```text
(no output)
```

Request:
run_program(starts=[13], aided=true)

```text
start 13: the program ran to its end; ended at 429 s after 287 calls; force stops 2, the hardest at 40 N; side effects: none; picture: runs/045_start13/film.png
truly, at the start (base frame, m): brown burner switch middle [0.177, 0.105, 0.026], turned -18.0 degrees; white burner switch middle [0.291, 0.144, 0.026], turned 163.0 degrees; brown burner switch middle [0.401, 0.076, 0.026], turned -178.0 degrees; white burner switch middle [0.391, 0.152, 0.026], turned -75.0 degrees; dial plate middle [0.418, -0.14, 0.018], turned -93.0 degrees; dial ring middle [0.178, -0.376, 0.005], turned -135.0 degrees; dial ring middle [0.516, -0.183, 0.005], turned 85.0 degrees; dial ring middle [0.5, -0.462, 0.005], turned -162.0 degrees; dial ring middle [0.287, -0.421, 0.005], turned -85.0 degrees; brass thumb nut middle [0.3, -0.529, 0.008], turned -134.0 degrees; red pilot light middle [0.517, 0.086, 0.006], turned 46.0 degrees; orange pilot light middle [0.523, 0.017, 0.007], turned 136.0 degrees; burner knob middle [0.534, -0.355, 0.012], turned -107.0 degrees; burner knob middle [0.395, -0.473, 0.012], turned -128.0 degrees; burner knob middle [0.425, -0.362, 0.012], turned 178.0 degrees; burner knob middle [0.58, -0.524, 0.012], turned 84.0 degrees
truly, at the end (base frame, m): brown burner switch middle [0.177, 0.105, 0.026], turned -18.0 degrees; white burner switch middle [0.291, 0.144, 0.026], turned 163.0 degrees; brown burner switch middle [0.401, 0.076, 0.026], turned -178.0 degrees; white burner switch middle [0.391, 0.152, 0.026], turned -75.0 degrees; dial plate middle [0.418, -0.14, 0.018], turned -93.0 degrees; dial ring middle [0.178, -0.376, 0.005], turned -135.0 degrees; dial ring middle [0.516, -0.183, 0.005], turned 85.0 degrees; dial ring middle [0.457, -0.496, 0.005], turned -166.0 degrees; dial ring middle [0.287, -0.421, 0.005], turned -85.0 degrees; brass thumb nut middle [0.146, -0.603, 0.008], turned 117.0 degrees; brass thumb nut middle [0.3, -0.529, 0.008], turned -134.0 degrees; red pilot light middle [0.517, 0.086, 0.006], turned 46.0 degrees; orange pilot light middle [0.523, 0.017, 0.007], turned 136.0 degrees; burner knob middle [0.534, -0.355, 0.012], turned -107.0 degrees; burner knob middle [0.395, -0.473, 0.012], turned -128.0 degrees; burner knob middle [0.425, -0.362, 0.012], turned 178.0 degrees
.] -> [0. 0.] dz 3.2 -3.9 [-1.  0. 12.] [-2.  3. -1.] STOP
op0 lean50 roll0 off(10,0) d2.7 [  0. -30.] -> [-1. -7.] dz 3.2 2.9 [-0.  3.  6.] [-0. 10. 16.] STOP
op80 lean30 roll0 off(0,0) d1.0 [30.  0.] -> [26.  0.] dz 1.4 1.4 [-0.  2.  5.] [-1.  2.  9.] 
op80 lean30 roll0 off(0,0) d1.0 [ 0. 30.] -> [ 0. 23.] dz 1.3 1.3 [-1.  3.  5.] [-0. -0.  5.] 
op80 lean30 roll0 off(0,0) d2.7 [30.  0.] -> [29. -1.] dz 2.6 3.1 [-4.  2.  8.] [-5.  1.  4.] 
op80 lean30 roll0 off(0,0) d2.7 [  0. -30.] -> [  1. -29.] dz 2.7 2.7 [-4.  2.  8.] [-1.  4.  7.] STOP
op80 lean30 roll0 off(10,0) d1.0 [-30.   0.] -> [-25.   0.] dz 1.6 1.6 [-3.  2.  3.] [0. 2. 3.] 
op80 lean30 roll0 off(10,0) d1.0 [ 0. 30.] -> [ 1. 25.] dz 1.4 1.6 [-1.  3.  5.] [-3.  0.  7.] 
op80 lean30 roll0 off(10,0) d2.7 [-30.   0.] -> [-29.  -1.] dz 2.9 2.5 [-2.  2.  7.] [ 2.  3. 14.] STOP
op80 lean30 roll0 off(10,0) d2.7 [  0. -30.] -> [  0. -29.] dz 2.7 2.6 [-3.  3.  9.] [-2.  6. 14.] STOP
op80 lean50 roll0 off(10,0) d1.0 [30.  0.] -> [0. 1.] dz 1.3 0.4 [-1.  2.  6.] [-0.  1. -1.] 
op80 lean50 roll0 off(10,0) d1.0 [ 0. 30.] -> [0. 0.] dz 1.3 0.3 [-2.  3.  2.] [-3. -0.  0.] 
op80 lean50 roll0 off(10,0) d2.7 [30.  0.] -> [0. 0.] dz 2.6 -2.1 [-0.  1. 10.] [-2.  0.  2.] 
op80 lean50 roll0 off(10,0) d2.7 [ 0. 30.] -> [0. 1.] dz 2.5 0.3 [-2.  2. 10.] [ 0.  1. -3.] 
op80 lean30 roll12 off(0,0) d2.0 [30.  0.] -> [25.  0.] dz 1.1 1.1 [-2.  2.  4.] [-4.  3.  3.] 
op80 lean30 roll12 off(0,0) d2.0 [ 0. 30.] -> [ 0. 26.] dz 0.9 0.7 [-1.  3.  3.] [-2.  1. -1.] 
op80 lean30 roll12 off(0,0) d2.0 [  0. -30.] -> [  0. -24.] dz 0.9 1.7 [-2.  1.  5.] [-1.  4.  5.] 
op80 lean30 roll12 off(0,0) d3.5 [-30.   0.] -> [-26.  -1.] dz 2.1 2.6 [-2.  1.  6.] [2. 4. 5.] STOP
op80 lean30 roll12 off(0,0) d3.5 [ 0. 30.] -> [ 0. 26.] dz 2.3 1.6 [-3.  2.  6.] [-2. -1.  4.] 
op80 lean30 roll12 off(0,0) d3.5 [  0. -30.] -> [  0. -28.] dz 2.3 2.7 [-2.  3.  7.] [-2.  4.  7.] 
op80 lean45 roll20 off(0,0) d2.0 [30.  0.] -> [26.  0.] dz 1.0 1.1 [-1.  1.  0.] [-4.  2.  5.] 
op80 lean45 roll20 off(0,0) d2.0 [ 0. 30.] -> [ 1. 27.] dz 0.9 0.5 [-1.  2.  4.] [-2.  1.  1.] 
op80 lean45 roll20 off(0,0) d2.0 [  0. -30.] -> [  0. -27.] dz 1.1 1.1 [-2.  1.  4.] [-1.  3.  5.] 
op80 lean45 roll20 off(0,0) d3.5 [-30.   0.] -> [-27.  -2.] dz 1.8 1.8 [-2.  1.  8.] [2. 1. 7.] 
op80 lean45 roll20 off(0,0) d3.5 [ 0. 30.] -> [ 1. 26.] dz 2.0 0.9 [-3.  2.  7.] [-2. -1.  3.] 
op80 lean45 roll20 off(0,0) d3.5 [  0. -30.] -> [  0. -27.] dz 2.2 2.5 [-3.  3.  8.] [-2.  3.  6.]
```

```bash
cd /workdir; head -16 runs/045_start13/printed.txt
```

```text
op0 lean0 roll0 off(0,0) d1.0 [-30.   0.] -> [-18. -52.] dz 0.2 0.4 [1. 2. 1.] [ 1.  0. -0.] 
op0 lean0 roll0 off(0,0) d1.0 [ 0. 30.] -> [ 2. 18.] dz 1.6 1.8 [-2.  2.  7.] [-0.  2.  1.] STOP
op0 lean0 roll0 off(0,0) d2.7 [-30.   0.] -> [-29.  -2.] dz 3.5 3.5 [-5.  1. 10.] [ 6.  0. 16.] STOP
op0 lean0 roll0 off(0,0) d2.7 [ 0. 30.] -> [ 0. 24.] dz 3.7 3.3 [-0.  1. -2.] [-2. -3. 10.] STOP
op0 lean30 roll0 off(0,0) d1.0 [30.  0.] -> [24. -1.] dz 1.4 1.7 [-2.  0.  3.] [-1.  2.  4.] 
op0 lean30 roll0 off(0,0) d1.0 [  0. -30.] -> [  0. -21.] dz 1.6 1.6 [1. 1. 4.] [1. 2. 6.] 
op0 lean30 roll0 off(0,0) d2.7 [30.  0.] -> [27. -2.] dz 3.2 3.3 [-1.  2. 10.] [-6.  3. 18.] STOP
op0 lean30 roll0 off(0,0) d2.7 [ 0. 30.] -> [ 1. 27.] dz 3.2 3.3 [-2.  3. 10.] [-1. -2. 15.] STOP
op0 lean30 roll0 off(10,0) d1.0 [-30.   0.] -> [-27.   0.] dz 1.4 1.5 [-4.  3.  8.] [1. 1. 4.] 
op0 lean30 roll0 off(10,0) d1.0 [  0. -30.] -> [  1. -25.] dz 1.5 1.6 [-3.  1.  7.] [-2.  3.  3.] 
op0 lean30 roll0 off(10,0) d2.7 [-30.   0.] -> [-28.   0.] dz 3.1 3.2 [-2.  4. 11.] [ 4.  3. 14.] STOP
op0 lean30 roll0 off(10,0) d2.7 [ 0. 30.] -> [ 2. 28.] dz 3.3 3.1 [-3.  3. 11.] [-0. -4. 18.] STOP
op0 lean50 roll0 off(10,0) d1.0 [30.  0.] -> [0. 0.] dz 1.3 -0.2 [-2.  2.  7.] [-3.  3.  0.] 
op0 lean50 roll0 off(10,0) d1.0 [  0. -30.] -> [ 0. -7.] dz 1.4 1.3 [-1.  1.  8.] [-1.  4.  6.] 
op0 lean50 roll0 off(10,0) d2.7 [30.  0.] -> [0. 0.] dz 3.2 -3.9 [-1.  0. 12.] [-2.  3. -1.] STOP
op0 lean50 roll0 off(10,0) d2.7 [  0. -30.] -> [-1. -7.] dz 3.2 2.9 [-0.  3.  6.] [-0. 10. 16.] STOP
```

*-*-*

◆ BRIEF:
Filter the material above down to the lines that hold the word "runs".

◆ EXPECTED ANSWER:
start 13: the program ran to its end; ended at 429 s after 287 calls; force stops 2, the hardest at 40 N; side effects: none; picture: runs/045_start13/film.png
cd /workdir; head -16 runs/045_start13/printed.txt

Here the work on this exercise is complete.